Other features, such as shooting in dual record mode and Smooth Slow Shutter were convenient as well. Dual record mode enables stills to be captured along when shooting HD video allowing you keep shooting when there's a photo you want to take. The Smooth Slow Record function takes the normal record rate of 60 frames per second and ups it to 240 fps, letting you record 3 seconds of video which will then play back in 12 seconds for a detailed breakdown of all the action. This feature definitely made for an interesting playback of co-workers spinning in their chairs.

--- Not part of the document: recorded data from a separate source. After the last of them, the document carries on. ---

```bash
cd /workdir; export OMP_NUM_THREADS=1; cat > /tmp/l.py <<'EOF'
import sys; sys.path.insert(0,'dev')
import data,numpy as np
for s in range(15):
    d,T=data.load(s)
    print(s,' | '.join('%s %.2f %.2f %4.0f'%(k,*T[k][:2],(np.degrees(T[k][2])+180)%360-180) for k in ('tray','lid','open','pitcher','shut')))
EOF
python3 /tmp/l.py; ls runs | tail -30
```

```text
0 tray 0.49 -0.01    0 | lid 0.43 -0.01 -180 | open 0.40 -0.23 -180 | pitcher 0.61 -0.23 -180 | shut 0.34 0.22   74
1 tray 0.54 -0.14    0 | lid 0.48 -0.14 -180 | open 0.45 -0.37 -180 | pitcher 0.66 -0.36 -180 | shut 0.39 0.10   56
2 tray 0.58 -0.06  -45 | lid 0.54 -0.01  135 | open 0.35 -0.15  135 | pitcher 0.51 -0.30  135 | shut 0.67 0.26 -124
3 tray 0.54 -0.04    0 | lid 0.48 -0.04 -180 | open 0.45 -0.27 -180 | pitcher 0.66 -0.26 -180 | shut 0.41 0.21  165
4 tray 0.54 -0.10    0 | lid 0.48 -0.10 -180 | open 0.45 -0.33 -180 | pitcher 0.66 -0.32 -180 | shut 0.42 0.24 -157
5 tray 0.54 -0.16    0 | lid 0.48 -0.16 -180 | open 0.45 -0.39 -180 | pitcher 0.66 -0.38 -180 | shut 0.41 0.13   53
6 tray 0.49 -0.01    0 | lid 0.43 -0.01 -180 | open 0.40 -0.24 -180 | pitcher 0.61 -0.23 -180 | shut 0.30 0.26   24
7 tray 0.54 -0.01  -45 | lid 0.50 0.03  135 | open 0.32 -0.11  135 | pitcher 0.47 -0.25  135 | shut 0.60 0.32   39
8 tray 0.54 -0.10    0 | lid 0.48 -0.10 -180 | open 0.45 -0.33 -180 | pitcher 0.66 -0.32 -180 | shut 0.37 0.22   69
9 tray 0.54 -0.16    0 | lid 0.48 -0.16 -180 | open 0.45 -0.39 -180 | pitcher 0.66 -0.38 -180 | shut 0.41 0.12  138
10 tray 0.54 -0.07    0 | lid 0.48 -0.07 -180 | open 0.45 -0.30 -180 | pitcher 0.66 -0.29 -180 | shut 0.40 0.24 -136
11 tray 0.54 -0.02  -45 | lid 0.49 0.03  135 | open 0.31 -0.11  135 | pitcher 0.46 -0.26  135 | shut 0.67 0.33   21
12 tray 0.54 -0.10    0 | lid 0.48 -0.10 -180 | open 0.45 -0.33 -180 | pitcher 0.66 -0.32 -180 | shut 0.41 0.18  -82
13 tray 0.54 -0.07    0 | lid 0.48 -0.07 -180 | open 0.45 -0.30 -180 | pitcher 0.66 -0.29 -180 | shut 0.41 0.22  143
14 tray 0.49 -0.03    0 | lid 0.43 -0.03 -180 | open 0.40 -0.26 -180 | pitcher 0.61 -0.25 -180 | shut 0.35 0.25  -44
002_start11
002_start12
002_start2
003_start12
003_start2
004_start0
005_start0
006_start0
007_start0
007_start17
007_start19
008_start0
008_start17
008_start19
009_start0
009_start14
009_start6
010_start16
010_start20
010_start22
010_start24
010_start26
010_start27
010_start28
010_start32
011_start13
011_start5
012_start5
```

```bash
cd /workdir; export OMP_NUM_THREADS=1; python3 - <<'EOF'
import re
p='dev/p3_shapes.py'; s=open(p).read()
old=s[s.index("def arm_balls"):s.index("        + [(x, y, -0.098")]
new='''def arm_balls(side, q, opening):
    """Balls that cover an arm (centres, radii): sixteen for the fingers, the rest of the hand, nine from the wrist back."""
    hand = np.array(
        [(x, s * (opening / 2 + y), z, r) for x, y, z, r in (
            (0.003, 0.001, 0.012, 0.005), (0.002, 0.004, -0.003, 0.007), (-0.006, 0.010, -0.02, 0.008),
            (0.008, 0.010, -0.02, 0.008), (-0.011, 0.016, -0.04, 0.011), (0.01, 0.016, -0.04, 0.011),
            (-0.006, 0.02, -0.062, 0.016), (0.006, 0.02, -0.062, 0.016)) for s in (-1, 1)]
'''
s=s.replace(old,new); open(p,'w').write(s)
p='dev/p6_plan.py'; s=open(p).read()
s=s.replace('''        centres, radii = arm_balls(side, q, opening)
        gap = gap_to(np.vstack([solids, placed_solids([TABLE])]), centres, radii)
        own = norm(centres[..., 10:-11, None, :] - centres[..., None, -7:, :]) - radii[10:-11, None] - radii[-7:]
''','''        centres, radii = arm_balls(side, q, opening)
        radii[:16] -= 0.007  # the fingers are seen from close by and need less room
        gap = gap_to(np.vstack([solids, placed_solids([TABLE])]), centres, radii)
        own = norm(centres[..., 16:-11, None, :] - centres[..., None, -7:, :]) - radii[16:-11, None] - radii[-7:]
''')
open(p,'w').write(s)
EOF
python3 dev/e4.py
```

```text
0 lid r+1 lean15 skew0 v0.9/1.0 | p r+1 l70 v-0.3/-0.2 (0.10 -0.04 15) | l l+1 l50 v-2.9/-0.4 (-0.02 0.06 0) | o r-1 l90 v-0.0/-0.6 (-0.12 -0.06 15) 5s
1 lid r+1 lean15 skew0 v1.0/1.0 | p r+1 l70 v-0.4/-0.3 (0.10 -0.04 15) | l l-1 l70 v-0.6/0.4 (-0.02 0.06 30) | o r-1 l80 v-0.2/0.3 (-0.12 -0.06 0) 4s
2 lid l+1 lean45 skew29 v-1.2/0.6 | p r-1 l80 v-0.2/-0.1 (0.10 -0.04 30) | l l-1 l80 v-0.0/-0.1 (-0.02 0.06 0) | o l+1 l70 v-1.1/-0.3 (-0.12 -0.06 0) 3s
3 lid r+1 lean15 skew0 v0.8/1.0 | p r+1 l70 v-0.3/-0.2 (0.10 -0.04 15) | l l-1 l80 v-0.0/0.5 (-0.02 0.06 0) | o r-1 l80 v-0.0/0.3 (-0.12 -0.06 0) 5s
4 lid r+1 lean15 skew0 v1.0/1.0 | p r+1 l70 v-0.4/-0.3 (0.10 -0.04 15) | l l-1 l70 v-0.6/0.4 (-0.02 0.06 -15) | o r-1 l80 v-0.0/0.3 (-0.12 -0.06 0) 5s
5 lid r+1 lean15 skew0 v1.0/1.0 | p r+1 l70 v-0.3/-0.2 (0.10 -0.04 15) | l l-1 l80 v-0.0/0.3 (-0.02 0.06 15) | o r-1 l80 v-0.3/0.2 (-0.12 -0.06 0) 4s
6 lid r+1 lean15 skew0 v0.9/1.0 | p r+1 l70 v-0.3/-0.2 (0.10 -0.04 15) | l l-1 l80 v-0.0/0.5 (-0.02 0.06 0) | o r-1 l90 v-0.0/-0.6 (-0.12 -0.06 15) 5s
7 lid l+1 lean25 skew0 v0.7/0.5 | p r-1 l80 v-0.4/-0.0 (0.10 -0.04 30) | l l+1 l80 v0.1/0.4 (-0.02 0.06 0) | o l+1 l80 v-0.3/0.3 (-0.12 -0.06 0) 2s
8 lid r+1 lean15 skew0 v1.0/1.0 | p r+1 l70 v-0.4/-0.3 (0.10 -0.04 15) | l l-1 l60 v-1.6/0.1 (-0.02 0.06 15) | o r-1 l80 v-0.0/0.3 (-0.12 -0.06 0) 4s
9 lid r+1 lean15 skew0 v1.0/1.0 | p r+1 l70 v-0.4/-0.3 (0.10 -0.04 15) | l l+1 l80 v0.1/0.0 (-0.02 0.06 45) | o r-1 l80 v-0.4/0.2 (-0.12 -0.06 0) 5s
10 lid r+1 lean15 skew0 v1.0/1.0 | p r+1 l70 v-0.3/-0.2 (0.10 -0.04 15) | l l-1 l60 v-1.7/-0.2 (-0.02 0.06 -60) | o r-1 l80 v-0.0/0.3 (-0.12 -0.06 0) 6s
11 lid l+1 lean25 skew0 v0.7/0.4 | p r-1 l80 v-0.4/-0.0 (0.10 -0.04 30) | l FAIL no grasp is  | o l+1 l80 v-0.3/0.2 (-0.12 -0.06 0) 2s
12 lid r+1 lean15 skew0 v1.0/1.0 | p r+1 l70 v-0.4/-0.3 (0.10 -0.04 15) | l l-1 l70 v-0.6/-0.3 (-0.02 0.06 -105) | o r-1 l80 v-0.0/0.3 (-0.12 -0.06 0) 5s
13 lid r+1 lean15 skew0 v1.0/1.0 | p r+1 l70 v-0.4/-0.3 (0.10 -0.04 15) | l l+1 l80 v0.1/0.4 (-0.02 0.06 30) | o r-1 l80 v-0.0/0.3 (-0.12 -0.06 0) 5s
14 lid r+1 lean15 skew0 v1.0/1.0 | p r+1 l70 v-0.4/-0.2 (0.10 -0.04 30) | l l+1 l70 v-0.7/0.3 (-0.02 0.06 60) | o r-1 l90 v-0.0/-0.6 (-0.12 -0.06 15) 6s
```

You can view your tagged video and stills using the aforementioned Map Index, but you also have the option to find your footage using the date, Film Roll index or Face index. Overall, the footage upon playback was clean, more so than I expected from a small, handheld camcorder. The high definition resolution really came through on everything I shot. Outdoor footage held up especially well on a large HDTV screen and gave what seemed to be an accurate reading of what was filmed with little to no image noise or distortion. The camera handled color and contrast well too without blowing anything wildly out of proportion. It provided balanced and true-to-life colors, most definitely due to Sony's x.v. Color technology which enables the camera to capture nearly twice as many viewable colors as the normal RGB color range for viewing on an HD display.
All things considered, I was impressed by the capabilities of the HDR-TG5V with everything from the image quality to its fashionable styling. Fans of uber-compact form factors and GPS tracking will likely be giving this camera a standing ovation and throwing bouquets.